In his view, simple breadth of learning is something that is fundamentally important. And while many newly qualified lawyers specialize, the age of the general practitioner is not over. What if, for instance, someone walks in with a problem that the solo lawyer knows nothing about? "I tell you, I'd be scared," he said with a certain amount of black humour.
The law society made dramatic changes to the qualifying process after lengthy study and deliberation: key factors driving the changes, it has said, are costs to students, both in terms of tuition and the indirect cost of postponing paid work for several months. George D. Hunter, who was the head of the committee that spearheaded the changes, and is now the LSUC treasurer, has said that the society did not want to make things economically harder for candidates; their average age at call is 31 and the average debt load as a result of schooling is $60,000.
Still, many believe that something integral to the traditions of legal training will be lost. Enzo Rondinelli, who practises criminal law, taught legal research and writing at the BAC for about five years. (He also teaches at Osgoode Hall Law School in the intensive criminal program.) He agreed the BAC tended to suck a lot of money and energy from students, including the cost of not working while taking the course. But he said, "I am going to miss teaching it," a view that he said appeared to be shared among the group in his recent, final marking session (in which a group of teachers collaborate on assessing papers from all over the province).
In the end, even the unique venue of the course seemed to leave its roots behind.

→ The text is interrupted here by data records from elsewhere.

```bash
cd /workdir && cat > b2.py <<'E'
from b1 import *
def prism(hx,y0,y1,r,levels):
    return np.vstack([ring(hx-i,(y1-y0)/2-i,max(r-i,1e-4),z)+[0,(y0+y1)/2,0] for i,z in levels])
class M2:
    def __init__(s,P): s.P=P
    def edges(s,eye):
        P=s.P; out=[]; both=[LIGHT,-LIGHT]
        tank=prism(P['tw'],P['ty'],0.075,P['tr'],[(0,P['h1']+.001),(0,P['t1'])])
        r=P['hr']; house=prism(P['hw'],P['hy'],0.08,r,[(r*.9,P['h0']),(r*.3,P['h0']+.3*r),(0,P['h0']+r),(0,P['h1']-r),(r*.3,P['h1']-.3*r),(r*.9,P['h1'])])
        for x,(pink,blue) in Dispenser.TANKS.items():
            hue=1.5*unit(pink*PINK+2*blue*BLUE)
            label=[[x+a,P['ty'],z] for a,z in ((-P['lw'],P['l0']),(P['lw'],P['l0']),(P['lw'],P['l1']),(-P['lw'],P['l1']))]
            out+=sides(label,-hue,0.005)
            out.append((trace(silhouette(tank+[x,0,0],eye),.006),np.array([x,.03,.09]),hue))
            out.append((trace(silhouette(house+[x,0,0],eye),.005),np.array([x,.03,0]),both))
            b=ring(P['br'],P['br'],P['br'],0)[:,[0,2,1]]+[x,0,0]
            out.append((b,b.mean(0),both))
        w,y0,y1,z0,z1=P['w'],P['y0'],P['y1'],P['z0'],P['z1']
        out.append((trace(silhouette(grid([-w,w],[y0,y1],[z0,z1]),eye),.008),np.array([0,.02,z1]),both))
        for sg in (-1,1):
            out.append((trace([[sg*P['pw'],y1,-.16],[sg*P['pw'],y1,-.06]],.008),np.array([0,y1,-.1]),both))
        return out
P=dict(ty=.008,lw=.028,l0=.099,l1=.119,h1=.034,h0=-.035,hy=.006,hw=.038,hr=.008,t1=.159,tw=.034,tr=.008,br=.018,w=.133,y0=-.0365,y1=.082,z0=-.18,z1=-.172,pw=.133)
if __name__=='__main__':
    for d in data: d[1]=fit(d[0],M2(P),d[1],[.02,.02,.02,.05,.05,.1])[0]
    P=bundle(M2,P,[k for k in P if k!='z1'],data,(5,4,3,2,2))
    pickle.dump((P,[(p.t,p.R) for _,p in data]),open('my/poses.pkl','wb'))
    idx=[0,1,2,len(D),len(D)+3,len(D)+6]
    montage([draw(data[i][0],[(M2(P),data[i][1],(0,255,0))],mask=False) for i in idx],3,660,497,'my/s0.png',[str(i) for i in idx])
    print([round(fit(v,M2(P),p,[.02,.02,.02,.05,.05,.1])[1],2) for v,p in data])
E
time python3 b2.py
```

Long housed in the stately and historic Osgoode Hall, where students were regularly exposed to the sight of gowned lawyers and their clients coming and going to the Court of Appeal, and where the benchers and other practitioners still gather for lunch in the gracious 19th-century dining room, the course last year was moved to Ryerson University.
The accommodations there had a temporary feel and "at times, it felt like being back in high school," Rondinelli said.
He recalled that just being at Osgoode added something to the whole experience of becoming a lawyer, which is not easy to replace.
"When I went through, once in awhile, when I had a break, I would go to the courts and see something legal happening, and then run back to class," he recalled.
Rondinelli also believes that the proximity to other students going through the same trying, but necessary, experience helped build special bonds; the course was something of a badge of honour to complete, a final "rite of passage" at the end of a long and arduous process.
Now that it's gone, lawyers of a certain age will have another set of memories, like long hours at law libraries or mingling with officials at the registry office, that are missing from those of their younger, perhaps in some ways poorer, colleagues.